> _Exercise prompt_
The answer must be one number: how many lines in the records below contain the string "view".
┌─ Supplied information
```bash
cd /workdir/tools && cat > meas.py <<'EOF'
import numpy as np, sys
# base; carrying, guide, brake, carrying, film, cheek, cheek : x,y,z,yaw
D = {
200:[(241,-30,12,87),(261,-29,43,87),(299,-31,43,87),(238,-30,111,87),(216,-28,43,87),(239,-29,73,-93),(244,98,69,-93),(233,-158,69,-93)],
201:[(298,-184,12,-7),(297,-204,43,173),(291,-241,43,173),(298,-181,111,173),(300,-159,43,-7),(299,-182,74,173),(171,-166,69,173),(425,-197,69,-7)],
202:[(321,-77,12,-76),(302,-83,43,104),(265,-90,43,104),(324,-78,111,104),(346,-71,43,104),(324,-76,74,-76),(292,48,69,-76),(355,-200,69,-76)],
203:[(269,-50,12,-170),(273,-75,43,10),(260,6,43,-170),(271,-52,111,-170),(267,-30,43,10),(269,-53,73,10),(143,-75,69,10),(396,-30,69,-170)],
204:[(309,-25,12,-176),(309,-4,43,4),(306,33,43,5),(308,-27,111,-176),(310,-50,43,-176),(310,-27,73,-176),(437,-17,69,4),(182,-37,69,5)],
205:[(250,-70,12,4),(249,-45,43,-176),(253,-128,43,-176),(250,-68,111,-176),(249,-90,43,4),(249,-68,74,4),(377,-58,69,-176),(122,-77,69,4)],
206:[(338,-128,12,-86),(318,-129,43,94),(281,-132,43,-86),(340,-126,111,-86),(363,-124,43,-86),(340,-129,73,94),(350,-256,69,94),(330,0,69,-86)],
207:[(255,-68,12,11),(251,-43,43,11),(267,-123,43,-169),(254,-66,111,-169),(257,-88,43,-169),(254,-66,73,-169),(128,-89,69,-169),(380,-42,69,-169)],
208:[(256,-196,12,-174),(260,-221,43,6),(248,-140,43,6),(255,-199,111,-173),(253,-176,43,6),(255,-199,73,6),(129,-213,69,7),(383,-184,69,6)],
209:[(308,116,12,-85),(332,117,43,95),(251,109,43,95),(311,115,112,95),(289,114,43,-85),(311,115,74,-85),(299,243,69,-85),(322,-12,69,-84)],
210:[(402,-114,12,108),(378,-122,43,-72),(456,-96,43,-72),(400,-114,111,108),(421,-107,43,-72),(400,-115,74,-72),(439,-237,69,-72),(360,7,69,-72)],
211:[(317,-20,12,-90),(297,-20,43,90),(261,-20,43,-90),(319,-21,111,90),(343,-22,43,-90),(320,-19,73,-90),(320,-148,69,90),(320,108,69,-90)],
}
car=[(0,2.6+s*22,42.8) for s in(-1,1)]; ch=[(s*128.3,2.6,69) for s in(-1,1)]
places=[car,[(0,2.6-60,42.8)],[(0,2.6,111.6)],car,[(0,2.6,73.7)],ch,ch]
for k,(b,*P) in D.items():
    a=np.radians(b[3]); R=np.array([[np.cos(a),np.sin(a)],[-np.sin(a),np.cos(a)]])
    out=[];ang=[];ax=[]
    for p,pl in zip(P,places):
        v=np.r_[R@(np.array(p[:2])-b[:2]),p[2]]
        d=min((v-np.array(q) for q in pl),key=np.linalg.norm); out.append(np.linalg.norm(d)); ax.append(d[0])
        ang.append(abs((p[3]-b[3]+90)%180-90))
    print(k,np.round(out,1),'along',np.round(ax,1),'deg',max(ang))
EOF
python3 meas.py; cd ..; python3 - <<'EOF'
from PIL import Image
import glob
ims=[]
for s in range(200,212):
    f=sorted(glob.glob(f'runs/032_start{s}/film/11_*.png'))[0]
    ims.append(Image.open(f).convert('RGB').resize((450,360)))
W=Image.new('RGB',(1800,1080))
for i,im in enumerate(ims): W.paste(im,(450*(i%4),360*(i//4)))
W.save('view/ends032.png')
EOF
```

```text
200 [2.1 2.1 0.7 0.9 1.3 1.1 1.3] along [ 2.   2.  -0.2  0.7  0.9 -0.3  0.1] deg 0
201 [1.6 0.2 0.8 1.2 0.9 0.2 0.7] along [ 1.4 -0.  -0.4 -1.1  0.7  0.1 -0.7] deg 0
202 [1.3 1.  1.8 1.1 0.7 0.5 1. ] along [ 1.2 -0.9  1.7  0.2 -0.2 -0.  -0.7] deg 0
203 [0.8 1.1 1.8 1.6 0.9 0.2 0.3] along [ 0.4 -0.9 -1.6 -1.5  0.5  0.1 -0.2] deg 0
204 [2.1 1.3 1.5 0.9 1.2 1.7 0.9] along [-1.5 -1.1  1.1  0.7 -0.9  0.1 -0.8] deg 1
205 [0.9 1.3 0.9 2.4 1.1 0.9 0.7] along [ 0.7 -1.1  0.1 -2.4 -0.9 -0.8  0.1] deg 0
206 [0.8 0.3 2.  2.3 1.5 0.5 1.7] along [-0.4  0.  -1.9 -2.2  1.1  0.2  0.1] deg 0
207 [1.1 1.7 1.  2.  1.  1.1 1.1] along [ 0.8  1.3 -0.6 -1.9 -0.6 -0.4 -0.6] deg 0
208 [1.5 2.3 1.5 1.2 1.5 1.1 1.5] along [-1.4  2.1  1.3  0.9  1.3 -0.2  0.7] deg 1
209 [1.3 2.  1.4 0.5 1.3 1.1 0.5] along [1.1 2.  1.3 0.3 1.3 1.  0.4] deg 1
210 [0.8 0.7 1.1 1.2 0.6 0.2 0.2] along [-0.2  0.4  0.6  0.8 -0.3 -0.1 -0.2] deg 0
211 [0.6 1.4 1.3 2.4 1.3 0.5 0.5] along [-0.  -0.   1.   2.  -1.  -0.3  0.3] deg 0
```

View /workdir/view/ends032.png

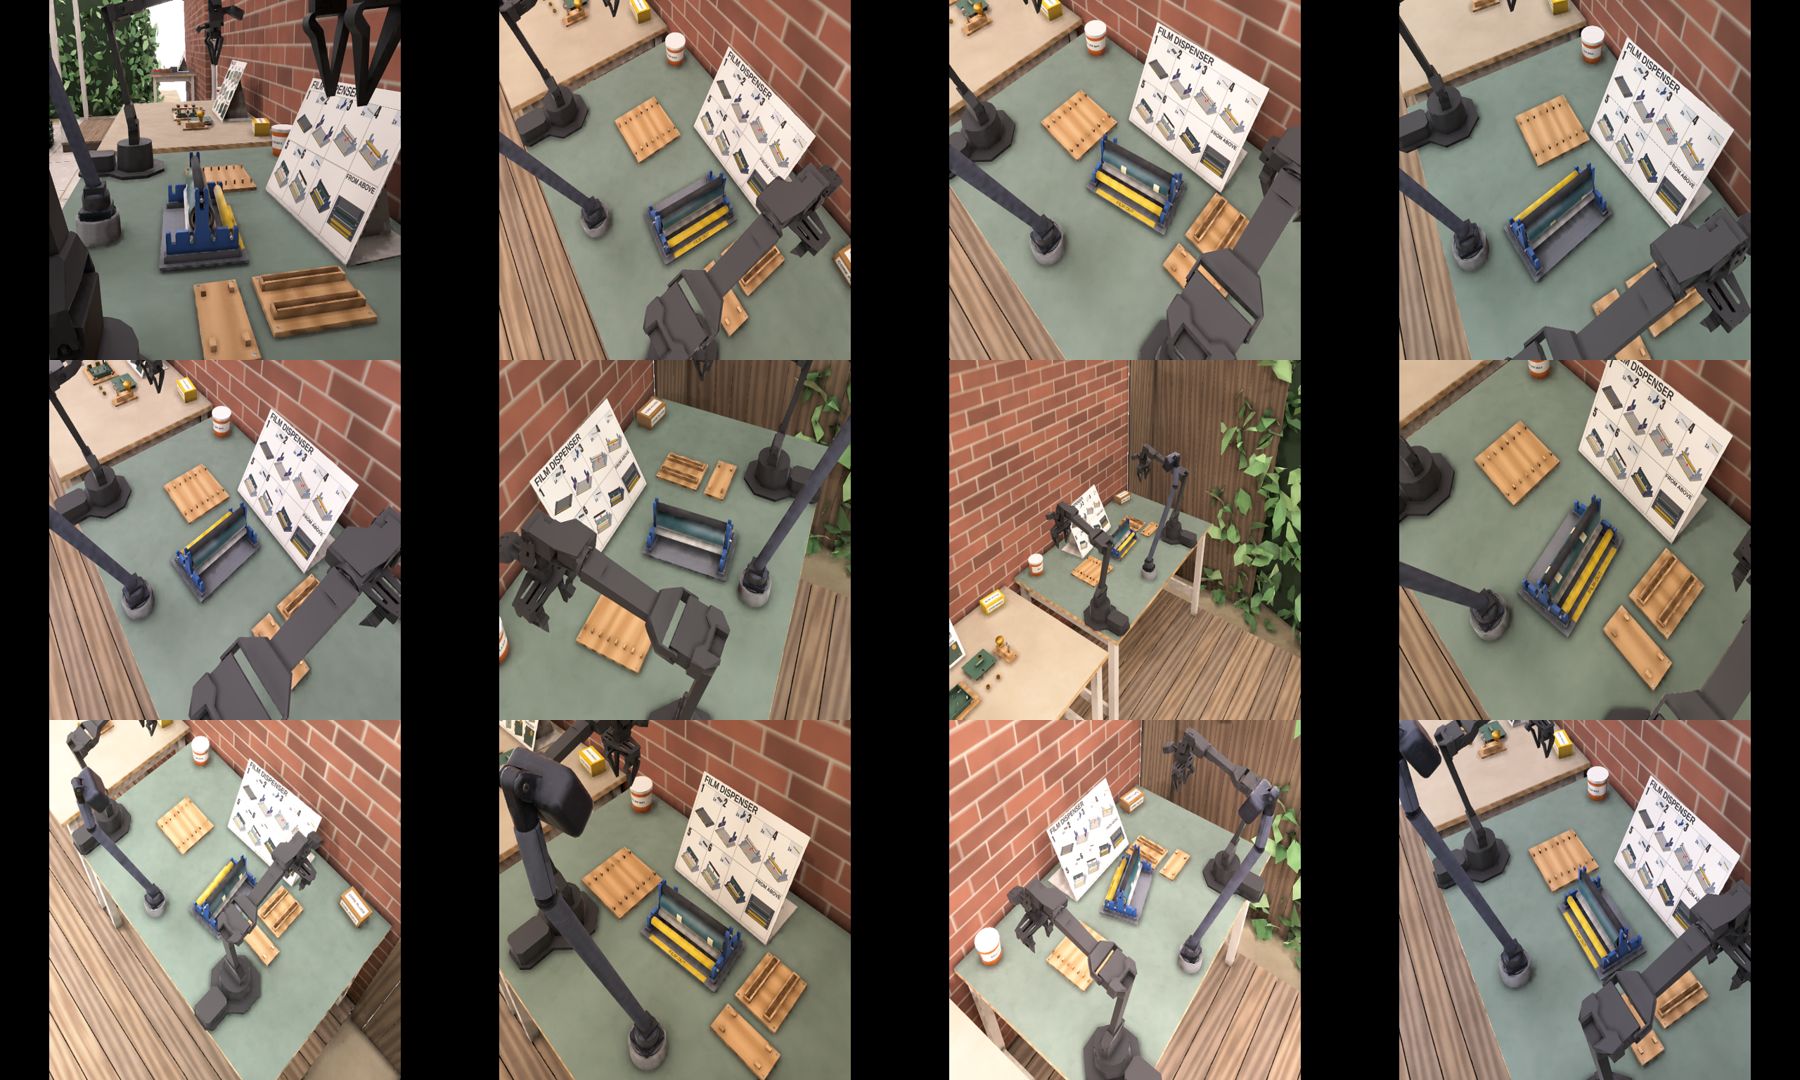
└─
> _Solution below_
2